La seconda idea di società che emerge dalla polemica genovese è quella della sinistra, che della questione della natalità e dell’autunno demografico non vuol sentir parlare e reagisce con fastidio al discorso del sindaco di Genova, perché offende chi non vuole o non può fare figli. Forse deriva dalla convinzione che a controbilanciare il calo della popolazione contribuiranno i migranti. Come dimostrano le previsioni Istat, ma anche il libro di Volpi, è una convinzione sbagliata.
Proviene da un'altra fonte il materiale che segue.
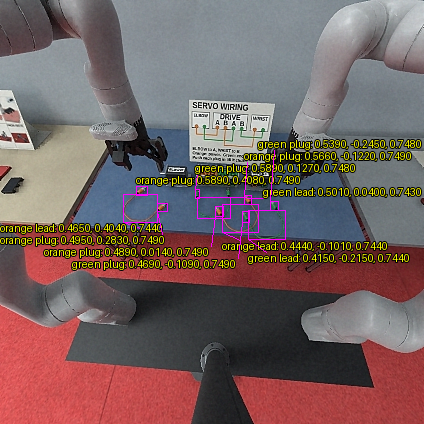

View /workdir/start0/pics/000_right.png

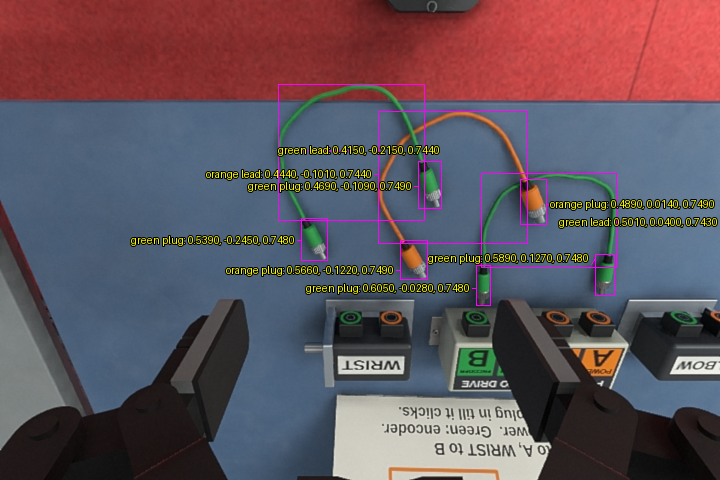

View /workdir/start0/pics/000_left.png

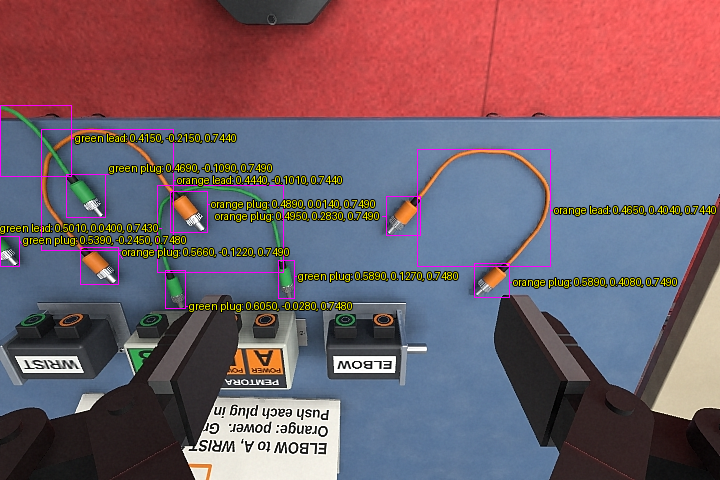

O forse più semplicemente le forze politiche di sinistra e gli intellettuali che la sostengono pensano che la maternità non sia argomento da mettere al centro del dibattito politico e nemmeno da sostenere con politiche adeguate. Infatti, che c’è di male nel dire che se non vogliamo estinguerci, e dunque che se non vogliamo che la nostra società e la nostra cultura spariscano, dobbiamo avere degli eredi? Perché si deve rimuovere il problema, che esiste e, ribadisco, è drammatico, in nome di un presunto rispetto di una minoranza che non può o non vuole fare figli? Bucci ha ragione: bisogna creare le condizioni economiche e il welfare per aiutare le famiglie. Ma occorre soprattutto educare i giovani all’idea che fare figli è una gioia e non un fastidio. Perché dietro al calo delle nascite si nasconde anche un problema culturale, un individualismo che spinge a non immaginare un futuro per sé e per le persone a cui si vuole bene. Non fare figli, per volontà non per necessità, a volte è una scelta egoista, di chi pensa che crescere un bambino sottragga tempo alla propria carriera, alla propria libertà e al proprio divertimento. Naturalmente, ogni aspirazione è legittima, anche quella di non avere legami e di vivere senza alcuna responsabilità nei confronti di altri. Ma non è legittimo impedire ad altri di discutere di denatalità e di modi per aiutare le donne ad avere figli. Oppure l’unica «conquista» della società moderna di cui secondo la sinistra si può parlare senza essere censurati sono i bambini nati dall’utero in affitto?